Seriously impressive. Thumbs up.

markvander

2 years ago

I would love to make contact with you to discuss this project as the distance you are detecting is just what I am looking for to build a collision avoidance system. Have been really struggling to find a sensor suitable and am very new to Arduino. I am trying to build a system that triggers an alarm on a mobile phone. mk.vander@bigpond.com

Anonymous user

2 years ago

Old post / project, but would love to try this now in 2022. However. Wire.h is giving me a hard time with the MKR WIFI 1010 board. (it can not be found when compiling for the 1010 board!) Am I missing something here? Wire.h is working fine with other boards (micro / nano ..... )

mchl

3 years ago

Seriously impressive. Thumbs up.

Anonymous user

4 years ago

Hello, I would mike to use a similar technology, but I don't know how to code the sensor to have a reference map. Have you succeeded in programming a comparison between the reference map and the other measurements taken?

maulepilot

4 years ago

Since this project was published, I've resumed experimenting with a limited form of LIDAR mapping using a servo mounted LIDAR-Lite v3HP sensor. The goal is to minimize false alarms while maximizing true intrusions. By panning the sensor over a 180 degree arc which most servos can handle, a 180-point distance map is built as a reference with no intrusions. Then the servo-mounted LIDAR sensor is swept back and forth over the same area continuously and compared with the reference map. A threshold is established to identify true intrusions and when the difference between the reference map and distance readings exceeds the threshold, an alarm is generated. The key to achieving the goal is in the algorithm used to compare the reference map with the distance readings. Simply subtracting the two at each degree point is not sufficient to minimize false alarms. Machine learning may be a possible technique to solve this problem. I am in the process of investigating how it could be implemented in this project. Once a viable technique is discovered, I plan to introduce a tilt servo and scan the target area 180 degrees horizontally and 20 degrees vertically. At 20 degrees of tilt and 40 feet of distance, the LIDAR beam will cover a height of about 4 feet. That should be sufficient to tell the difference between an animal and a human or vehicle.
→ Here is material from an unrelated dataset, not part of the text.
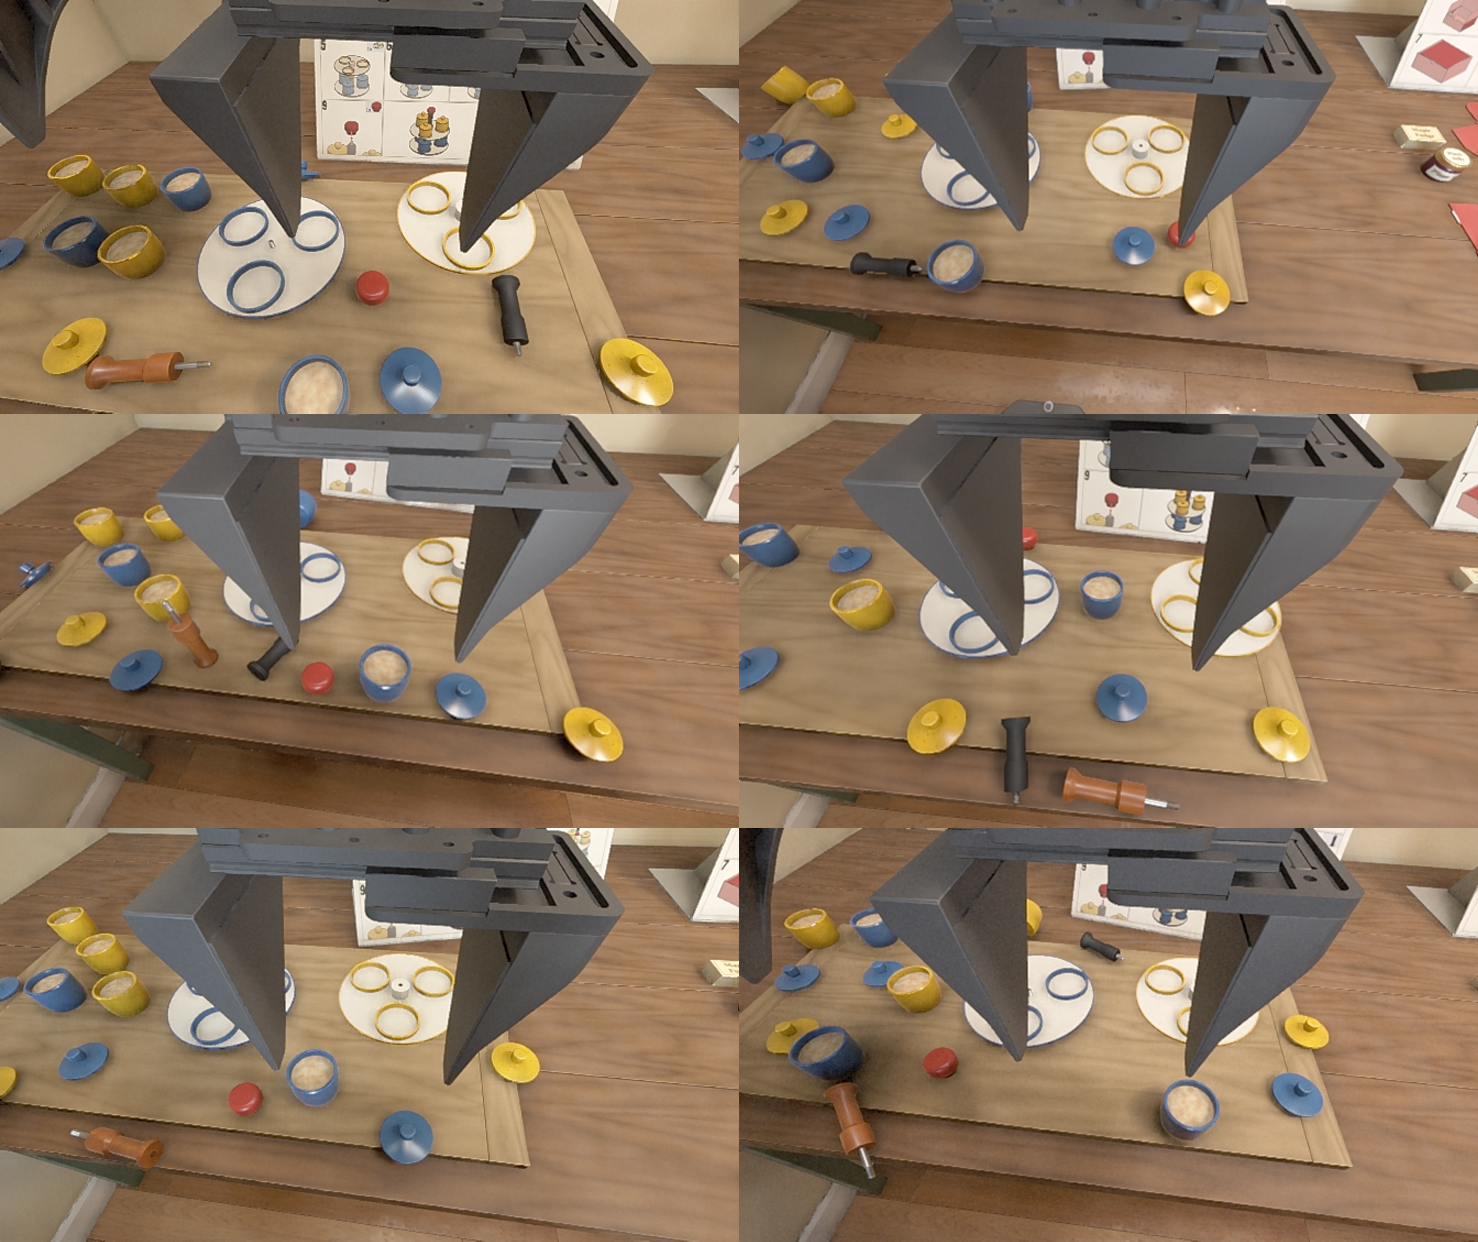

I've discovered that the type of servo and delay between servo movements are key factors in minimizing false alarms. Nylon gear servos are smoother and create less vibration that affects the distance reading. Servos that remain in position without continuous position pulses have less vibration as well. A 100 millisecond delay between servo positioning movements helps reduce the vibration but makes the 180 degree sweep last 18 seconds. I'm considering using a slip-ring motor and rotating the LIDAR sensor continuously to eliminate servo vibration and speed up distance readings. Adafruit's SRC022A-6 slip-ring motor has a rotation speed of 0 - 300 RPM but I would still need a tilt servo and current drain might increase to the point where battery operation is not feasible. Magnetically driven, contactless actuators would be the ideal solution to eliminate mechanical vibration and wear. I am also researching that possibility.